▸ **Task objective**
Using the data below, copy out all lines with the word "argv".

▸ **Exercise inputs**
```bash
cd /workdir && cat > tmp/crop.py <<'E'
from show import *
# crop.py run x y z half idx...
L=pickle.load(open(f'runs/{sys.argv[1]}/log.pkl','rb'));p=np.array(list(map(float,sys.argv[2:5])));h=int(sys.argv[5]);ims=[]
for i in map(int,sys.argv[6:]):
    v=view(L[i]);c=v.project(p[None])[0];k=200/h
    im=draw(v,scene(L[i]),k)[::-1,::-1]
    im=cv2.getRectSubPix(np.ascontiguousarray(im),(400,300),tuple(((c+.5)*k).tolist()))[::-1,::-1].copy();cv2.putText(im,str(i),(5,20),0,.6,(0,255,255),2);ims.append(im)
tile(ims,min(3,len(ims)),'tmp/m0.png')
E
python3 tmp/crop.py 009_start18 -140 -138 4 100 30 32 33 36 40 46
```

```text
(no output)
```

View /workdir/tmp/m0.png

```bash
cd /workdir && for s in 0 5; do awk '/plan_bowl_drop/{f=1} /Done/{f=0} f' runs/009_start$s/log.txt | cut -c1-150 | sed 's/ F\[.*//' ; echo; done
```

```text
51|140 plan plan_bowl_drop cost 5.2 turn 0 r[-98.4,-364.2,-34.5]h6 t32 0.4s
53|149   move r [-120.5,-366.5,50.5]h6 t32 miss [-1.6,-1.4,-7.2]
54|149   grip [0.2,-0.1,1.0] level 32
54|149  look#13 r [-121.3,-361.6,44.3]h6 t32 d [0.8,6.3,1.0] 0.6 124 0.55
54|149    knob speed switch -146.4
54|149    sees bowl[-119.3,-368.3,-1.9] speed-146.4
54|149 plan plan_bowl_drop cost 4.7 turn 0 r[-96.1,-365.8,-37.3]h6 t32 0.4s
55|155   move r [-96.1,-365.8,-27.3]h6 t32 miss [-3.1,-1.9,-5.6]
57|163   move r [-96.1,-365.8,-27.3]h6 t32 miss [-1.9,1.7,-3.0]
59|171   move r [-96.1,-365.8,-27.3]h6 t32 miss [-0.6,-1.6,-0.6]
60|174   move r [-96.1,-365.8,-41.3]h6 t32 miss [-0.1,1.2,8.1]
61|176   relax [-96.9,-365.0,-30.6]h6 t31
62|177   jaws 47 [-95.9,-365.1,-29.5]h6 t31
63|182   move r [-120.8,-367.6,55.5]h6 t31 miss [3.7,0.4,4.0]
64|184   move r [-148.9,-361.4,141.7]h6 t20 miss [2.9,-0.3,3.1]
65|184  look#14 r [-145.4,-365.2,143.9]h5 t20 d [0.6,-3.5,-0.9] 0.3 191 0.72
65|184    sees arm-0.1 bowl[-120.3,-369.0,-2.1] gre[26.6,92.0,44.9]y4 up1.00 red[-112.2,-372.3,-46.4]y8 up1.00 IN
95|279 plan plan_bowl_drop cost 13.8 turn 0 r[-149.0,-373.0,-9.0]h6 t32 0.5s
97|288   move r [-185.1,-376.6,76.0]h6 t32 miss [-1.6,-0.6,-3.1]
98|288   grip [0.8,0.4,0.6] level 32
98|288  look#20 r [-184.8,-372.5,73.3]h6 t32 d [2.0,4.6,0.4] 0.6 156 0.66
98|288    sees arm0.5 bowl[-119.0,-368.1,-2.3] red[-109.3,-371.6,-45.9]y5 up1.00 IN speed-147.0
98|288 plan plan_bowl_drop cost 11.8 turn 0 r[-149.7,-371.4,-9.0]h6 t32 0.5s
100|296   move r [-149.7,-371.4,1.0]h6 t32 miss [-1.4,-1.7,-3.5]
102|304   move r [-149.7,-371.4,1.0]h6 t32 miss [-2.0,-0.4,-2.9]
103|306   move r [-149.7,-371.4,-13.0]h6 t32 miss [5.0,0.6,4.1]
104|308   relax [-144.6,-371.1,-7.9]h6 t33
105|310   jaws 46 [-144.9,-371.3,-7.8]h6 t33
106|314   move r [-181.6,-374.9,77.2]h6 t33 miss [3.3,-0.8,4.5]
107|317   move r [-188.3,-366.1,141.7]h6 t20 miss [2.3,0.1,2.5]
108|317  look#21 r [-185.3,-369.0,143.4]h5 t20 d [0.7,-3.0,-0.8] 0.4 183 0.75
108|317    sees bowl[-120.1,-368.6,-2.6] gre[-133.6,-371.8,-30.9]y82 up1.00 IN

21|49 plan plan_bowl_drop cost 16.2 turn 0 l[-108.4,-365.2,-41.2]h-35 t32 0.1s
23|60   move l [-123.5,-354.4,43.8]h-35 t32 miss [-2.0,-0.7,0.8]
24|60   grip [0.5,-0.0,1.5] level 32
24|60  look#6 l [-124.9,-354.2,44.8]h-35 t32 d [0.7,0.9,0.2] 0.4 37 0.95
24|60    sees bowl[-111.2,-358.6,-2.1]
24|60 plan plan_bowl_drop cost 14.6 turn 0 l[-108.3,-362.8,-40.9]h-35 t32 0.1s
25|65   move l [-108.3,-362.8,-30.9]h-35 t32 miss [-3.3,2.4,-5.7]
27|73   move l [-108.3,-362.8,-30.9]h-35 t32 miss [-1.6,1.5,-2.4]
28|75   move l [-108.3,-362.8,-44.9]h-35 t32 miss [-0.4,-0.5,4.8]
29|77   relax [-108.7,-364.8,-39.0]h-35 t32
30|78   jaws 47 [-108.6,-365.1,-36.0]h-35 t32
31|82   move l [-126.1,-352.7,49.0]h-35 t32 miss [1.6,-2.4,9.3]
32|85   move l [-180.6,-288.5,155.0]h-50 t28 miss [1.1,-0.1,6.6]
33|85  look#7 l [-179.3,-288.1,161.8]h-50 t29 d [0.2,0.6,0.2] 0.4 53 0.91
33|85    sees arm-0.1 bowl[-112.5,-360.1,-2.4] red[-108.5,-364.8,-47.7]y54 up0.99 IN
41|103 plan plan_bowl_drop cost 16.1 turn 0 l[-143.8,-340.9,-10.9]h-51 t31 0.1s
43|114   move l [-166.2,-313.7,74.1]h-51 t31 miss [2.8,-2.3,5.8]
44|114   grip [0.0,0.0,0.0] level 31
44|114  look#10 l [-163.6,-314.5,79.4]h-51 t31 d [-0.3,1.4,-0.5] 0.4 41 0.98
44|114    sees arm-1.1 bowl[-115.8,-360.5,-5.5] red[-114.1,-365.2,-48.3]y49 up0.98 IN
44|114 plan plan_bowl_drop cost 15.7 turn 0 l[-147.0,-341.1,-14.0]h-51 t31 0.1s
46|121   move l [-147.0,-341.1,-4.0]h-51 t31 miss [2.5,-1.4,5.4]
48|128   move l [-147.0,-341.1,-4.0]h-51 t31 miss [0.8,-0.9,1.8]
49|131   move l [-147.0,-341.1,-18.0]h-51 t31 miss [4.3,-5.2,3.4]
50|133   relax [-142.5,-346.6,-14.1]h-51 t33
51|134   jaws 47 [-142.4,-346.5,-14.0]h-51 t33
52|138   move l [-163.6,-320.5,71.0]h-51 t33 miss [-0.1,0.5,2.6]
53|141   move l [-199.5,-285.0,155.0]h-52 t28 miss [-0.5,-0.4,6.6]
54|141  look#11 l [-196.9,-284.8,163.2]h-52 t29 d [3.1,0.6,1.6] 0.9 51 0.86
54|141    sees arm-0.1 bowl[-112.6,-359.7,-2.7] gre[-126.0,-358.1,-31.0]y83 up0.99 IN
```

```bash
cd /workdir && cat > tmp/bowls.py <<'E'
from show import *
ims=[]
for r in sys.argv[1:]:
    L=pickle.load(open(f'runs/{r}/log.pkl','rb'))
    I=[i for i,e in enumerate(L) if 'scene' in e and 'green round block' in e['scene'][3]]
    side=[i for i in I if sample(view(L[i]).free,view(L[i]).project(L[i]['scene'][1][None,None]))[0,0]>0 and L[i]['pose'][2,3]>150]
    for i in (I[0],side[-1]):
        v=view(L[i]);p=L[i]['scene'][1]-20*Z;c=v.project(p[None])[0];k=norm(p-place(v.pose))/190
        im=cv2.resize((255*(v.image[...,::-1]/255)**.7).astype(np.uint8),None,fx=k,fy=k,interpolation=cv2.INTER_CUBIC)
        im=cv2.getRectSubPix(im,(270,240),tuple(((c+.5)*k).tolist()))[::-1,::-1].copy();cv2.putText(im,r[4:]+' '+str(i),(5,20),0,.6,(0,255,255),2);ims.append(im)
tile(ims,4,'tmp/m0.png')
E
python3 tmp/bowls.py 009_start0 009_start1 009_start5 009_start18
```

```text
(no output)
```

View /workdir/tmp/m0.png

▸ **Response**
L=pickle.load(open(f'runs/{sys.argv[1]}/log.pkl','rb'));p=np.array(list(map(float,sys.argv[2:5])));h=int(sys.argv[5]);ims=[]
for i in map(int,sys.argv[6:]):
for r in sys.argv[1:]:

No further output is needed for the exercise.